If they agree with your explanation, it's only because it arrives at a similar conclusion that they want to hear.
That’s wrong.
It’s widely understood that many of our trading partners have minimal labor protections, pollute more then American companies, and in general pay massively lower wages then American firms do to domestic workers.
Also for people a little further up the information chain, say Ohio Democratic Party primary voters, it’s understood most Democratic politicians would insist on adding Labor and environmental trade standards to new trade agreements.
Posted by: Christopher Colaninno | June 11, 2008 at 09:27 AM
There were supposed to be italics around the first two paragraph on the last comment
Posted by: Christopher Colaninno | June 11, 2008 at 09:29 AM
"It’s widely understood that many of our trading partners have minimal labor protections, pollute more then American companies, and in general pay massively lower wages then American firms do to domestic workers."

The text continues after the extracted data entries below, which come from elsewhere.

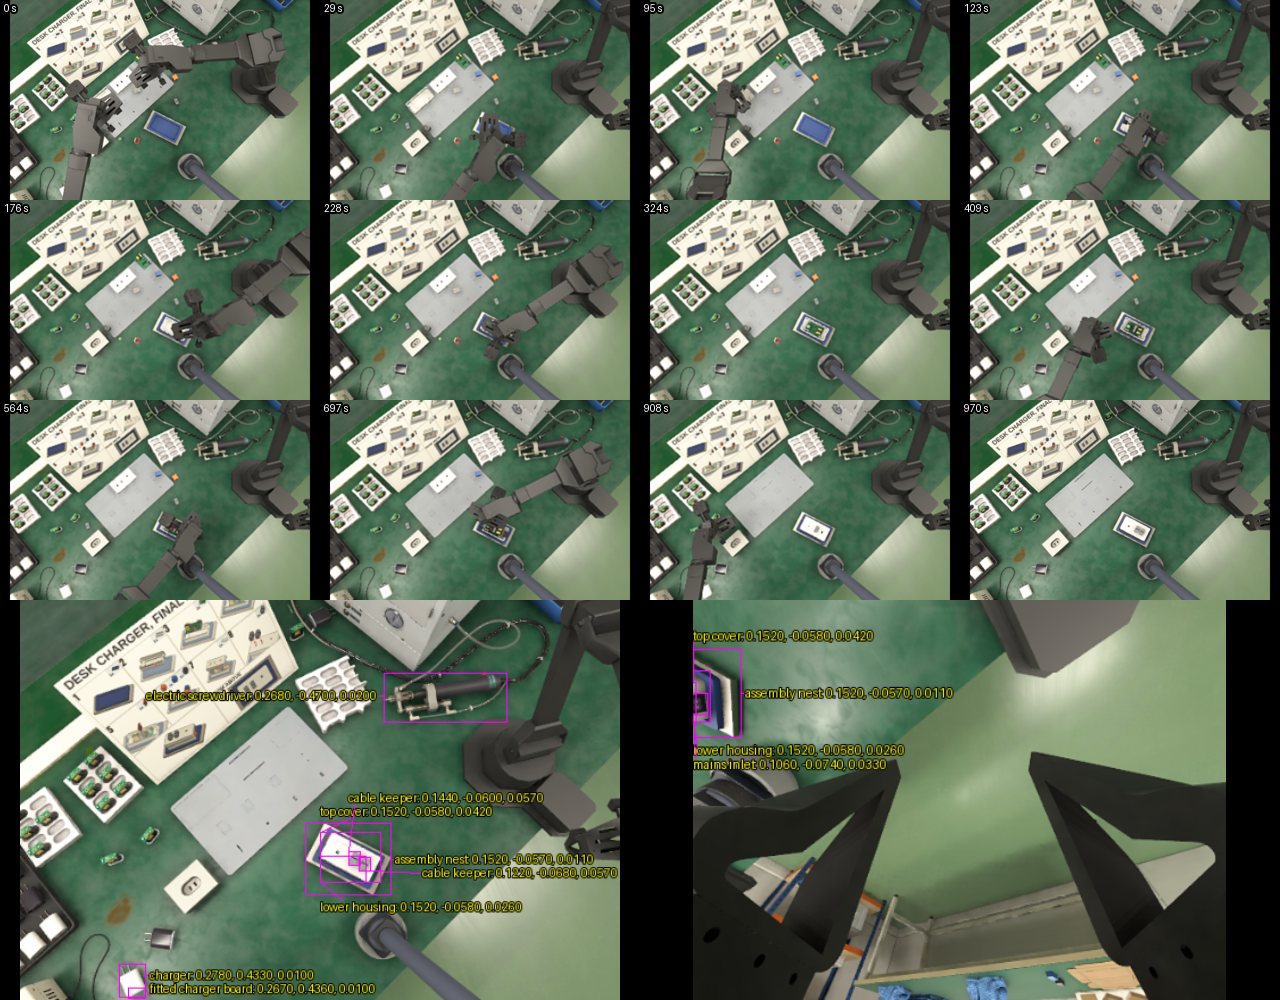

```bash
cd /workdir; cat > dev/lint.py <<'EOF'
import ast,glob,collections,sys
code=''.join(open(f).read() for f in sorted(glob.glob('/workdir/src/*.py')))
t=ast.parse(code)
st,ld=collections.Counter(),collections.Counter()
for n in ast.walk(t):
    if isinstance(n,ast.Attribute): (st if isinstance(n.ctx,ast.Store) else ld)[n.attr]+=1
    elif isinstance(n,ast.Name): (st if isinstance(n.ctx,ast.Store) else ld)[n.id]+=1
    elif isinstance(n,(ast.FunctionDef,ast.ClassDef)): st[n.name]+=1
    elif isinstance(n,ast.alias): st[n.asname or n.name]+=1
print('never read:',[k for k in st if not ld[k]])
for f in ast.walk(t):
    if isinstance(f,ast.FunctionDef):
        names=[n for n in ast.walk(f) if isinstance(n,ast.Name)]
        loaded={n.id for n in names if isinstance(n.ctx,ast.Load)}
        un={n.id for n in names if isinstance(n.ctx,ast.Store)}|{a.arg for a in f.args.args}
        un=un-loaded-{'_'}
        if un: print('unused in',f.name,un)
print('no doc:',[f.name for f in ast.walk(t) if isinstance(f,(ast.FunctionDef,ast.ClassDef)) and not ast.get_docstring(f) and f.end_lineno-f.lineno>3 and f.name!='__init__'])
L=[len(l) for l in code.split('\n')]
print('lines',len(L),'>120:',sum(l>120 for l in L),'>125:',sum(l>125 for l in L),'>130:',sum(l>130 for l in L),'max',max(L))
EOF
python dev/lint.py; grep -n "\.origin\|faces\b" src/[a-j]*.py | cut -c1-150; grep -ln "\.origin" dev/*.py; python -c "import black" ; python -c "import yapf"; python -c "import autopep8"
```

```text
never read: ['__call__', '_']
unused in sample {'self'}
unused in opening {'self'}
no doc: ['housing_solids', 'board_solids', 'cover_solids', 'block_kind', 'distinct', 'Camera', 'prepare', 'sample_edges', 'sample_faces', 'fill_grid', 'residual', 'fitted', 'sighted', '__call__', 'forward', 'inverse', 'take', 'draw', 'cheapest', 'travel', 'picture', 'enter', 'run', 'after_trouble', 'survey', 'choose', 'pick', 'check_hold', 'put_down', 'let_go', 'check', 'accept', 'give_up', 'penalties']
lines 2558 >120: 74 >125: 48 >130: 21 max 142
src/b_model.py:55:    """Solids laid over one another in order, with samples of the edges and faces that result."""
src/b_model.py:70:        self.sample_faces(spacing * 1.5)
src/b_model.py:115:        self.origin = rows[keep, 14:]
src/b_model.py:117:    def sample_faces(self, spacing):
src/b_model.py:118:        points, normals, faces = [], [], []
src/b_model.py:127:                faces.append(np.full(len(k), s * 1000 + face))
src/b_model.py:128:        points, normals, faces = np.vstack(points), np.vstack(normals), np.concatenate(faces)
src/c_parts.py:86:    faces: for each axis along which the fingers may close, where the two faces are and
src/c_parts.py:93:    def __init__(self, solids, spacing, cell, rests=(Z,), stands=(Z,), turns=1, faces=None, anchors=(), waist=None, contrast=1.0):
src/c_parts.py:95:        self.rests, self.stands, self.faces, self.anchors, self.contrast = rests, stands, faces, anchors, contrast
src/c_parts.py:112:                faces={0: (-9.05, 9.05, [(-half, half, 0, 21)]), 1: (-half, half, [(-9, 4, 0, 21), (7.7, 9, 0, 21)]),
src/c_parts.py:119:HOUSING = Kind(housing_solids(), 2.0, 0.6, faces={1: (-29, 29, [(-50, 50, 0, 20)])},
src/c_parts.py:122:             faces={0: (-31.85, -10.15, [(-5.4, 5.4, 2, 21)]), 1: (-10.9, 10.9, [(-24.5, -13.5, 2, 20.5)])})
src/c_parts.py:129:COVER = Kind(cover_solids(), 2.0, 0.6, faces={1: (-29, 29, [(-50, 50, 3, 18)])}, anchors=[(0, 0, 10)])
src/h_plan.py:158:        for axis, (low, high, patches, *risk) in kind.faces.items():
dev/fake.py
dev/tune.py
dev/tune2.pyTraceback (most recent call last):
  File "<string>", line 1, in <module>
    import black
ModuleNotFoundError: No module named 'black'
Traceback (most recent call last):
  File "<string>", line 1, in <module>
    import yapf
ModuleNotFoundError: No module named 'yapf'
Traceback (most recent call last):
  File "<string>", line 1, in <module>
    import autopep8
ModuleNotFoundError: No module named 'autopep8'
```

The minimum wage is many U.S. states is significantly lower than it is in Canada, a major trading partner of the United States.
Do you believe the Canadian government should put an export tariff on, say, oil exports until the minimum wage in Minnesota approaches Ontario standards?
Posted by: Mike Moffatt | June 11, 2008 at 10:24 AM
Since they see themselves as "positive" scientists I don't think a lot of economists are comfortable with acknowledging that fair and unfair exist. So, it's a lot easier to label their critics as "irrational" than acknowledge that they are studying a messy social science.